As such, the historical trajectory of free-energy calculations through molecular simulations serves as a prime example of the symbiotic convergence of computational rigor and theoretical innovation and signaled a frontier in which scientific inquiry was viewed as a holistic enterprise. This confluence was not merely additive, but transformative and created a scientific milieu in which the onset of inquiry seamlessly blended theoretical conjecture with computational validation. The emergence of this integrated approach has changed the way theories are conceived, developed, and substantiated by ensuring that theoretical constructs undergo strict computational testing to determine their validity and applicability.

This discourse also illuminates the bidirectional co-evolutionary relationship between science and technology, wherein simulations emerge as central tools for overcoming experimental limitations, and each domain continually informs and refines the trajectory of the other. Indeed,

[i]t may be difficult or impossible to carry out experiments under extremes of temperature and pressure, while a computer simulation of the material in, say, a shock wave, a high-temperature plasma, a nuclear reactor, or a planetary core, would be perfectly feasible. Quite subtle details of molecular motion and structure, for example in heterogeneous catalysis, fast ion conduction, or enzyme action, are difficult to probe experimentally but can be extracted readily from a computer simulation” (Allen and Tildesley 2017, pp. 4–5).

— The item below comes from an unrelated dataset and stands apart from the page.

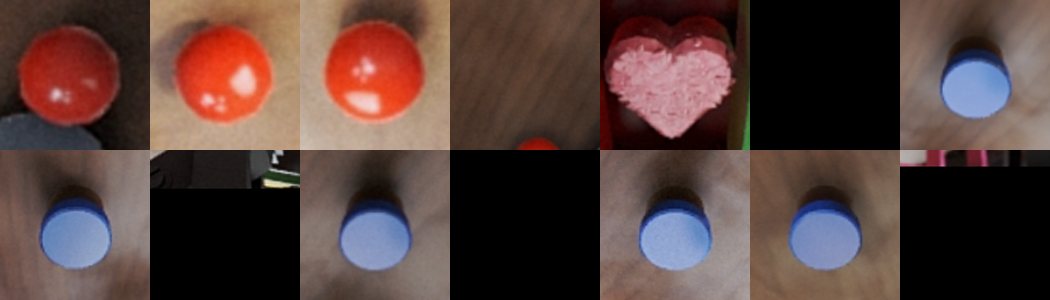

Within this iterative landscape, advances in computational technologies have both mirrored and catalyzed the emergence of novel scientific methodologies (Battimelli et al. 2020, pp. 2–3), while the intensifying demands of scientific inquiry have spurred technological breakthroughs in computing.⁵⁵ Such an analysis increasingly blurs the traditional divide between epistemological and technological domains and facilitates a deeper understanding of the co-construction of knowledge. Engaging with this epistemic tableau requires a reconceptualization of the mechanisms by which knowledge is generated, negotiated, and used, emphasizing the fluidity and interconnectedness inherent in the process of scientific discovery.⁵⁶ From this perspective, the development of free-energy calculations through molecular simulations exemplifies the entanglement of scientific inquiry and technological innovation; this field crystallizes the essence of their symmetrical relationship while broadening the discourse on their mutual reinforcement. By pushing the boundaries of both theoretical understanding and computational capability, the history of free-energy calculations showcases the potential residing at the nexus of epistemic inquiry and technological advancement. Such convergence invites an interdisciplinary cohort of historians, philosophers of science, and scholars of science and technology studies to delve into the expansive depths of this evolving field.